British watchdog hits Goldman Sachs with huge fine

9th September 2010, Comments 0 comments

A British watchdog hit the iconic but controversial Wall Street bank Goldman Sachs with a huge fine of 17.5 million pounds in a statement on Thursday, for information failures tied to US fraud charges.

The Financial Services Authority said the fine, equivalent to 21 million euros, was for "weaknesses in controls resulting in failure to provide FSA with appropriate information". It was handed down to Goldman's London-based arm Goldman Sachs International (GSI).

The fine is one of the biggest handed out by the FSA, and is also the latest of a series of incidents to tarnish the once revered name of Goldman Sachs.

The penalty relates to Goldman's failure to disclose that it was under investigation for fraud by the US financial watchdog earlier this year, a statement said.

"GSI did not set out to hide anything, but its defective systems and controls meant that the level and quality of its communications with the FSA fell far below what we expect of an authorised firm," said the watchdog's managing director of enforcement and financial crime, Margaret Cole.

The penalty comes after Goldman Sachs paid 550 million dollars in July to settle the fraud charges brought by the US regulator, the Securities and Exchange Commission (SEC).

The FSA had in April announced that it was launching a probe into Goldman that was linked to the charges brought by the SEC, which alleged fraud over the way the bank sold a subprime mortgage investment.

The British fine also relates to Goldman's failure to tell the British regulator that Fabrice Tourre, an executive linked to the investment product, was under investigation.
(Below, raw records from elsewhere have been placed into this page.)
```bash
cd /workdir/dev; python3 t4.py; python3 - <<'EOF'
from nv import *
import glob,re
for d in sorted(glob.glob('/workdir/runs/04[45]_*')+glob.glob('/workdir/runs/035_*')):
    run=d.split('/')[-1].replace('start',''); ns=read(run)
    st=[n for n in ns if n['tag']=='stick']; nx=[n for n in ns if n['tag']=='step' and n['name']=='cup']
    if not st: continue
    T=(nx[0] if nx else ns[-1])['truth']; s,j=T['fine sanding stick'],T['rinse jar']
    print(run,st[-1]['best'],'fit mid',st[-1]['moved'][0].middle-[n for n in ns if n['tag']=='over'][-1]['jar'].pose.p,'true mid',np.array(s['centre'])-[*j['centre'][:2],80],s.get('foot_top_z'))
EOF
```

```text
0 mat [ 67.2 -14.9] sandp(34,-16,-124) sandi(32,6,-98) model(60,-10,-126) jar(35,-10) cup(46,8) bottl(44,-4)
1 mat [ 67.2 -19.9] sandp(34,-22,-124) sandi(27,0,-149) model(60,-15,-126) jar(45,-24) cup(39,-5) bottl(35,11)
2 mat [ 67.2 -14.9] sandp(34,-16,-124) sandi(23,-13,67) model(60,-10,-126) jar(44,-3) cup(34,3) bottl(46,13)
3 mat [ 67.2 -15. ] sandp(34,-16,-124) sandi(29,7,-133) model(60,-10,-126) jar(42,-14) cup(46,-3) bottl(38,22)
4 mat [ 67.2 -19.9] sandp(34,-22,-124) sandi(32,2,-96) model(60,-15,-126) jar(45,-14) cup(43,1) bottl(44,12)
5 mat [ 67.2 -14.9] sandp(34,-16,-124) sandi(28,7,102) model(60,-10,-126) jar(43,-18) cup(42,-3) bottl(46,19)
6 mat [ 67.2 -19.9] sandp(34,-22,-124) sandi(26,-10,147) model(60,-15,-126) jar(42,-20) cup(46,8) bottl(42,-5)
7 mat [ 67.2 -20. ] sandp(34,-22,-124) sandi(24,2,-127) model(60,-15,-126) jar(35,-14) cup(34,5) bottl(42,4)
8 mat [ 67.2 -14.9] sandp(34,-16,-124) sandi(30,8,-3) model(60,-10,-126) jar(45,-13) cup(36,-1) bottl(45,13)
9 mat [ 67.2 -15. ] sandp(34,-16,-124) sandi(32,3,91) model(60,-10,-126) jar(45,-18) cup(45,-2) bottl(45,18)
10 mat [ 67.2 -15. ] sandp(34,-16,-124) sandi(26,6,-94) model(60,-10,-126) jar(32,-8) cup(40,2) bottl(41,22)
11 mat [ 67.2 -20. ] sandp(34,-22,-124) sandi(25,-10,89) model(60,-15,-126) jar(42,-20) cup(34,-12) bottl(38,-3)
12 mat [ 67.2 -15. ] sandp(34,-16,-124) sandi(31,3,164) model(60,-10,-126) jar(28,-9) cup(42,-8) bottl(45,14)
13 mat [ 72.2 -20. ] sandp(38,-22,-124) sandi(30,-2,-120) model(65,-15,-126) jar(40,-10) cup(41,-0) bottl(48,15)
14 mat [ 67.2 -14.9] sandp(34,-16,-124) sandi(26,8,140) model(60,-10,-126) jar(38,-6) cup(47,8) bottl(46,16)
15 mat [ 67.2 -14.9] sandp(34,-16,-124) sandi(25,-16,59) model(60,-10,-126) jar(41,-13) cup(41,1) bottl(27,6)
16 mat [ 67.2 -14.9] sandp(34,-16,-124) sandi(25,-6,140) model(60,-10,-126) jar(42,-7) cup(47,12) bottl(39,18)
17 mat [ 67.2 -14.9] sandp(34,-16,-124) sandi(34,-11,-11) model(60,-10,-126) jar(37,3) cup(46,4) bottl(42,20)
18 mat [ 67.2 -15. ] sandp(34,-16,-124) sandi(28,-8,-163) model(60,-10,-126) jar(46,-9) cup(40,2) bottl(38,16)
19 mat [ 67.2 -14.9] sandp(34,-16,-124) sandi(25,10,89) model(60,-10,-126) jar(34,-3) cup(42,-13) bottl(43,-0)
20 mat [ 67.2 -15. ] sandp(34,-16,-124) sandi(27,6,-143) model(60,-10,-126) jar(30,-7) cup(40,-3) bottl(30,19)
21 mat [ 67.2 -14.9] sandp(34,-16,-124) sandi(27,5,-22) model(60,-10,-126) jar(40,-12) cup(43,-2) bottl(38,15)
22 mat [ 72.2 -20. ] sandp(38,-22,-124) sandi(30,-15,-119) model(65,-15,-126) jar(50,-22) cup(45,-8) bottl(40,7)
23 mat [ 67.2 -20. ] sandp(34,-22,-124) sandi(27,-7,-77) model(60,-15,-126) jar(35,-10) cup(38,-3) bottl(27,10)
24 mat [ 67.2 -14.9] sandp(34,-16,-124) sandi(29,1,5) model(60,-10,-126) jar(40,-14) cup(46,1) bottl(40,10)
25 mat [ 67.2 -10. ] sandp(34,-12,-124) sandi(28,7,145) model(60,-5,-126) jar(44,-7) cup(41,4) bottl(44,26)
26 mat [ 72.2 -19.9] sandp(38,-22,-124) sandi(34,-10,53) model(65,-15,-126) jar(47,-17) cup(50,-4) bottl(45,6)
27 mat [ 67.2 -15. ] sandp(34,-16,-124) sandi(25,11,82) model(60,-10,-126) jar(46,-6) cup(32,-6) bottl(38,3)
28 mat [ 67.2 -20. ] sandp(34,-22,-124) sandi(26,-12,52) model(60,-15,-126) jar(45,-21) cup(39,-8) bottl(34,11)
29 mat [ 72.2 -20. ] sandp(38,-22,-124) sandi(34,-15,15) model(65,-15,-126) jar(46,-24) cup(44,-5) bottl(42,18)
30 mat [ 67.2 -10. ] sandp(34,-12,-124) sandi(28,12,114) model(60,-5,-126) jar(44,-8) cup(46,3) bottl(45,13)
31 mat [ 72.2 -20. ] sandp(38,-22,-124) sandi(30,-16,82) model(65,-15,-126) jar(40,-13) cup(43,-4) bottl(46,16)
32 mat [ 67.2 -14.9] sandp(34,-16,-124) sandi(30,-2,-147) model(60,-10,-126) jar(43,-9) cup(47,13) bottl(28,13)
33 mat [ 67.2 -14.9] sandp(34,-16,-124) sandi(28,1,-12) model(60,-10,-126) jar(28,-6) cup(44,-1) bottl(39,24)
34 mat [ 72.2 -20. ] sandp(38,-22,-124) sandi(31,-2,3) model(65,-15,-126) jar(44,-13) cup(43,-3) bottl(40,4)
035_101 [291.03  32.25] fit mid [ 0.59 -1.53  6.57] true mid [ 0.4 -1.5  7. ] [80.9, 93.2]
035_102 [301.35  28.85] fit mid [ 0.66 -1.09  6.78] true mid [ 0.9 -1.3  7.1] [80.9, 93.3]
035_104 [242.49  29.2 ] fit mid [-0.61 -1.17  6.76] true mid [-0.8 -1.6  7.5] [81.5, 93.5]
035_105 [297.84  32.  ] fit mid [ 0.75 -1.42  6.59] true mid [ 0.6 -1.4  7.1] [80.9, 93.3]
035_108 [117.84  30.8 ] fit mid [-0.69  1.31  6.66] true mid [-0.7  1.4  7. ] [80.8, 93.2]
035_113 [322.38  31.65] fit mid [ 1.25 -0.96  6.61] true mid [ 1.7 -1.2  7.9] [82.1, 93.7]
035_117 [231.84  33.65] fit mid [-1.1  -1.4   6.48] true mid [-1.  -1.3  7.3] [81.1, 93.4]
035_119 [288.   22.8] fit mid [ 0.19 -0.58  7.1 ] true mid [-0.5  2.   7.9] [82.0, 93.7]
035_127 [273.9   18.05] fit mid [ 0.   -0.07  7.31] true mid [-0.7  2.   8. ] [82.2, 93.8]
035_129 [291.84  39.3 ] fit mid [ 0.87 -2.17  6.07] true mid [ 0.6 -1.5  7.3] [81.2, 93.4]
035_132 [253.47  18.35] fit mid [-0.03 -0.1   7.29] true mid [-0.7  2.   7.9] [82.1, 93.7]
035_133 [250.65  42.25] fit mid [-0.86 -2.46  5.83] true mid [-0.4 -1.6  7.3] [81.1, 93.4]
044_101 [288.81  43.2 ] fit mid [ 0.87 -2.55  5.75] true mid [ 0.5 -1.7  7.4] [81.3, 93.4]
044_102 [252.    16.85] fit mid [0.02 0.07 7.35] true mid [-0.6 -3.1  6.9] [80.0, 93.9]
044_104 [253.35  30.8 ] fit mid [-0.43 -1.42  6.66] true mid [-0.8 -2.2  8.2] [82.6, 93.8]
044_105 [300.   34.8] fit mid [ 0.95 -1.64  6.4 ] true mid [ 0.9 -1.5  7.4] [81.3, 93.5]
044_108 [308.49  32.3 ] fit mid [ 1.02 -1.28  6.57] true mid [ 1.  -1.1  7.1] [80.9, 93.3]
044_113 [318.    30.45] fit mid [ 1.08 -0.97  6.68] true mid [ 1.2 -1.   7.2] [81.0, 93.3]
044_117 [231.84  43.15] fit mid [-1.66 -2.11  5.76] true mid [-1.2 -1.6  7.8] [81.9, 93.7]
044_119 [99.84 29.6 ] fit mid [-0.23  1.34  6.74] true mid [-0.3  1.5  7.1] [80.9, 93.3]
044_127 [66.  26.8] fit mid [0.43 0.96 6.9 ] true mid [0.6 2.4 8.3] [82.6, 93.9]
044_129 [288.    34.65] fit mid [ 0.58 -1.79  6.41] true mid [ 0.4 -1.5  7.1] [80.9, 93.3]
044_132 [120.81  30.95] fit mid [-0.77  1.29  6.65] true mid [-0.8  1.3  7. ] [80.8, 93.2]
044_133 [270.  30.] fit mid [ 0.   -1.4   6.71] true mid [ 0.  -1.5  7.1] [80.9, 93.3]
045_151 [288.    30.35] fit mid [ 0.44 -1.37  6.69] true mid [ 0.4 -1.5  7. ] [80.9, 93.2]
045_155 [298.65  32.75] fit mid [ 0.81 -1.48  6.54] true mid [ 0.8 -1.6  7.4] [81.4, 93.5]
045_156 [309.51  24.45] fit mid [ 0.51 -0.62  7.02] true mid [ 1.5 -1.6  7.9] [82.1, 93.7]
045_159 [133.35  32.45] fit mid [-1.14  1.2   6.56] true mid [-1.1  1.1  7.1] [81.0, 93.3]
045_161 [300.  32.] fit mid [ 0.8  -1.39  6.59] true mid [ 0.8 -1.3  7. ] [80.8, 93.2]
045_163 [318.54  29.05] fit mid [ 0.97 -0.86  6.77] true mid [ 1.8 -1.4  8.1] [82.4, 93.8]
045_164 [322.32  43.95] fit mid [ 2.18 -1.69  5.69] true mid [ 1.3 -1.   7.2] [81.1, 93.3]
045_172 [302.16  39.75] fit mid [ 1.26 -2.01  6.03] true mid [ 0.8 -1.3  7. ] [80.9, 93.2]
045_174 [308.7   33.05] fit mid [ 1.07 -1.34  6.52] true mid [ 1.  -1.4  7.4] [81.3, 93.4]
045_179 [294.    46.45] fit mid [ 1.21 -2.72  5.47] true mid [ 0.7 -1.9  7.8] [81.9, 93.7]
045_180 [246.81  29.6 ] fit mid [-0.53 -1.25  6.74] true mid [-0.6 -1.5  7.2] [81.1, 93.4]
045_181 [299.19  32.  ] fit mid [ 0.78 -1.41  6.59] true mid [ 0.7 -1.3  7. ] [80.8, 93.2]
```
This was relevant because Tourre transferred from the United States to London, and so had to be authorised by the FSA.

"We have repeatedly stressed the importance of firms self-reporting regulatory issues to the FSA in a timely way," said Cole.

"This penalty should send a message - particularly to the senior management of large institutions - of the need to have their firm's UK reporting obligations at the forefront of their minds."

In its fraud charges, the SEC accused Goldman of allowing a prominent hedge fund -- Paulson & Co. Inc -- to put together a package of subprime mortgages that were sold to clients, but which Paulson was also betting against.

After agreeing to the settlement with the SEC, the investment bank admitted it had made a "mistake" and given "incomplete" information to clients.

Among clients of Goldman's controversial product were German commercial bank IKB and Britain's RBS.

The type of mortgage-backed securities sold by Goldman in the deal were a key contributor to the financial crisis that peaked in 2008 because many contained risky mortgages.

The trade, which took place during a massive mortgage meltdown in 2007 and as the country was about to fall into a brutal recession, was said to have cost investors around one billion dollars.

The bank has been dragged into another controversy concerning complex instruments used legally by Greece to minimise the scale of its national debt, in order to qualify to join the eurozone. Goldman Sachs provided expertise for the operation.